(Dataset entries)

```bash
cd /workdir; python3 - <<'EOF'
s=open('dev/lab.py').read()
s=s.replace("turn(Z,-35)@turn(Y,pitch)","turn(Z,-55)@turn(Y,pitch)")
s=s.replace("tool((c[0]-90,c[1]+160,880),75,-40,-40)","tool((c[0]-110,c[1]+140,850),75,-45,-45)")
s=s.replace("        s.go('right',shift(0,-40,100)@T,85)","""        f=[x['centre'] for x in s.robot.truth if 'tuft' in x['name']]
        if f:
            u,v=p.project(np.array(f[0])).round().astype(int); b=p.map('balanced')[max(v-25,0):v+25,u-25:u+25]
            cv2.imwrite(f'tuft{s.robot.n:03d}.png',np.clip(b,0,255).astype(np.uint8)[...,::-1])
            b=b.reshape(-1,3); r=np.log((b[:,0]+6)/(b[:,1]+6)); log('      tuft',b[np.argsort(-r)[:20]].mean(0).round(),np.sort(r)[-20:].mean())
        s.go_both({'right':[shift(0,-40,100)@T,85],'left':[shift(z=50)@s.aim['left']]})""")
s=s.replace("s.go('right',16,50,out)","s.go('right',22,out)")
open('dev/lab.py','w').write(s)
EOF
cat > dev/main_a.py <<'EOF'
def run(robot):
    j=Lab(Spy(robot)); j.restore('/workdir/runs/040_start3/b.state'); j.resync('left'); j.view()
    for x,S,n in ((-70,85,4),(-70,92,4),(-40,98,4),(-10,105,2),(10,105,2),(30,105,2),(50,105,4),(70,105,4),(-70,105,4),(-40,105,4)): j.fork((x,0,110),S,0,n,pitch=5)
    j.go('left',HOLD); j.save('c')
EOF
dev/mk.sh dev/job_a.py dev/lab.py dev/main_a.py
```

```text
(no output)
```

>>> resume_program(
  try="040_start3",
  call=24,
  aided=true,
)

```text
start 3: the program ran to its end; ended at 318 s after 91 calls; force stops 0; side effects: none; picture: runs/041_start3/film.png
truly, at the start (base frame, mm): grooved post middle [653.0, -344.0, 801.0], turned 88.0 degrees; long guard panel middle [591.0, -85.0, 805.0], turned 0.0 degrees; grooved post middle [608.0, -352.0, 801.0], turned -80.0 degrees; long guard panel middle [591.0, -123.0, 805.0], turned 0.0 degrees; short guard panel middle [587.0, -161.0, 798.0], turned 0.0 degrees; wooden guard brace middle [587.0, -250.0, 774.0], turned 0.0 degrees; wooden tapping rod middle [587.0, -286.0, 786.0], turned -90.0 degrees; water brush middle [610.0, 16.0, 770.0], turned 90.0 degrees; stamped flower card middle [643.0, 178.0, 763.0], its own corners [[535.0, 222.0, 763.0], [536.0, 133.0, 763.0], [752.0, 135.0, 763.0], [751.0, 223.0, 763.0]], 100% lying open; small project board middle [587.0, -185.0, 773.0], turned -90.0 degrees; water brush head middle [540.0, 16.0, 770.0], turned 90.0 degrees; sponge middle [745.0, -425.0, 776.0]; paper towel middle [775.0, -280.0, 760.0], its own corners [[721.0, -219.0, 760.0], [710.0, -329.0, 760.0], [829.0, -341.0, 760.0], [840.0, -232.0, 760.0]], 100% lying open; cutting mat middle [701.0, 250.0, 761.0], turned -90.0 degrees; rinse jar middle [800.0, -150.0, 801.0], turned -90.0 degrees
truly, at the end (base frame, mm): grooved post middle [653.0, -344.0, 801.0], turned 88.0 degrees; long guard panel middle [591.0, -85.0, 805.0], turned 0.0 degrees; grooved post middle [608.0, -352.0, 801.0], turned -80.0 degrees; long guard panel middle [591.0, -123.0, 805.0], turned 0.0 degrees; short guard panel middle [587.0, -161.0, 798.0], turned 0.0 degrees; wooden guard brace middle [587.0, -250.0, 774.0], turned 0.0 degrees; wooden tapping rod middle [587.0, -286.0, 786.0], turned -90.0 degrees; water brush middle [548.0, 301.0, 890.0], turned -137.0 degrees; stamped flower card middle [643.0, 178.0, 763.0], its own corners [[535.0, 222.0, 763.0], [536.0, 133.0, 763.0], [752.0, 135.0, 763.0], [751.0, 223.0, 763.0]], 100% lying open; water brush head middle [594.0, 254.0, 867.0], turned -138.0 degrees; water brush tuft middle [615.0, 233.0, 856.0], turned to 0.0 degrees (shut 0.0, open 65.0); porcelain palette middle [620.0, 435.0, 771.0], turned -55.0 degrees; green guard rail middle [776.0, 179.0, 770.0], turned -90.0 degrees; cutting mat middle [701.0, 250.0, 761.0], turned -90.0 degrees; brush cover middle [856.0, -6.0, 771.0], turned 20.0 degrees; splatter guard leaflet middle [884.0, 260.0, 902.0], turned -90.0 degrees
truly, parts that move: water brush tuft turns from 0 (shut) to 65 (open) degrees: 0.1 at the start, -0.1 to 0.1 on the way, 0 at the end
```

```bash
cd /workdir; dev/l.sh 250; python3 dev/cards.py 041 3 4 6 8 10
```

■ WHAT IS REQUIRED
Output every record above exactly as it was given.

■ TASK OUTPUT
```bash
cd /workdir; python3 - <<'EOF'
s=open('dev/lab.py').read()
s=s.replace("turn(Z,-35)@turn(Y,pitch)","turn(Z,-55)@turn(Y,pitch)")
s=s.replace("tool((c[0]-90,c[1]+160,880),75,-40,-40)","tool((c[0]-110,c[1]+140,850),75,-45,-45)")
s=s.replace("        s.go('right',shift(0,-40,100)@T,85)","""        f=[x['centre'] for x in s.robot.truth if 'tuft' in x['name']]
        if f:
            u,v=p.project(np.array(f[0])).round().astype(int); b=p.map('balanced')[max(v-25,0):v+25,u-25:u+25]
            cv2.imwrite(f'tuft{s.robot.n:03d}.png',np.clip(b,0,255).astype(np.uint8)[...,::-1])
            b=b.reshape(-1,3); r=np.log((b[:,0]+6)/(b[:,1]+6)); log('      tuft',b[np.argsort(-r)[:20]].mean(0).round(),np.sort(r)[-20:].mean())
        s.go_both({'right':[shift(0,-40,100)@T,85],'left':[shift(z=50)@s.aim['left']]})""")
s=s.replace("s.go('right',16,50,out)","s.go('right',22,out)")
open('dev/lab.py','w').write(s)
EOF
cat > dev/main_a.py <<'EOF'
def run(robot):
    j=Lab(Spy(robot)); j.restore('/workdir/runs/040_start3/b.state'); j.resync('left'); j.view()
    for x,S,n in ((-70,85,4),(-70,92,4),(-40,98,4),(-10,105,2),(10,105,2),(30,105,2),(50,105,4),(70,105,4),(-70,105,4),(-40,105,4)): j.fork((x,0,110),S,0,n,pitch=5)
    j.go('left',HOLD); j.save('c')
EOF
dev/mk.sh dev/job_a.py dev/lab.py dev/main_a.py
```

```text
(no output)
```

>>> resume_program(
  try="040_start3",
  call=24,
  aided=true,
)

```text
start 3: the program ran to its end; ended at 318 s after 91 calls; force stops 0; side effects: none; picture: runs/041_start3/film.png
truly, at the start (base frame, mm): grooved post middle [653.0, -344.0, 801.0], turned 88.0 degrees; long guard panel middle [591.0, -85.0, 805.0], turned 0.0 degrees; grooved post middle [608.0, -352.0, 801.0], turned -80.0 degrees; long guard panel middle [591.0, -123.0, 805.0], turned 0.0 degrees; short guard panel middle [587.0, -161.0, 798.0], turned 0.0 degrees; wooden guard brace middle [587.0, -250.0, 774.0], turned 0.0 degrees; wooden tapping rod middle [587.0, -286.0, 786.0], turned -90.0 degrees; water brush middle [610.0, 16.0, 770.0], turned 90.0 degrees; stamped flower card middle [643.0, 178.0, 763.0], its own corners [[535.0, 222.0, 763.0], [536.0, 133.0, 763.0], [752.0, 135.0, 763.0], [751.0, 223.0, 763.0]], 100% lying open; small project board middle [587.0, -185.0, 773.0], turned -90.0 degrees; water brush head middle [540.0, 16.0, 770.0], turned 90.0 degrees; sponge middle [745.0, -425.0, 776.0]; paper towel middle [775.0, -280.0, 760.0], its own corners [[721.0, -219.0, 760.0], [710.0, -329.0, 760.0], [829.0, -341.0, 760.0], [840.0, -232.0, 760.0]], 100% lying open; cutting mat middle [701.0, 250.0, 761.0], turned -90.0 degrees; rinse jar middle [800.0, -150.0, 801.0], turned -90.0 degrees
truly, at the end (base frame, mm): grooved post middle [653.0, -344.0, 801.0], turned 88.0 degrees; long guard panel middle [591.0, -85.0, 805.0], turned 0.0 degrees; grooved post middle [608.0, -352.0, 801.0], turned -80.0 degrees; long guard panel middle [591.0, -123.0, 805.0], turned 0.0 degrees; short guard panel middle [587.0, -161.0, 798.0], turned 0.0 degrees; wooden guard brace middle [587.0, -250.0, 774.0], turned 0.0 degrees; wooden tapping rod middle [587.0, -286.0, 786.0], turned -90.0 degrees; water brush middle [548.0, 301.0, 890.0], turned -137.0 degrees; stamped flower card middle [643.0, 178.0, 763.0], its own corners [[535.0, 222.0, 763.0], [536.0, 133.0, 763.0], [752.0, 135.0, 763.0], [751.0, 223.0, 763.0]], 100% lying open; water brush head middle [594.0, 254.0, 867.0], turned -138.0 degrees; water brush tuft middle [615.0, 233.0, 856.0], turned to 0.0 degrees (shut 0.0, open 65.0); porcelain palette middle [620.0, 435.0, 771.0], turned -55.0 degrees; green guard rail middle [776.0, 179.0, 770.0], turned -90.0 degrees; cutting mat middle [701.0, 250.0, 761.0], turned -90.0 degrees; brush cover middle [856.0, -6.0, 771.0], turned 20.0 degrees; splatter guard leaflet middle [884.0, 260.0, 902.0], turned -90.0 degrees
truly, parts that move: water brush tuft turns from 0 (shut) to 65 (open) degrees: 0.1 at the start, -0.1 to 0.1 on the way, 0 at the end
```

```bash
cd /workdir; dev/l.sh 250; python3 dev/cards.py 041 3 4 6 8 10
```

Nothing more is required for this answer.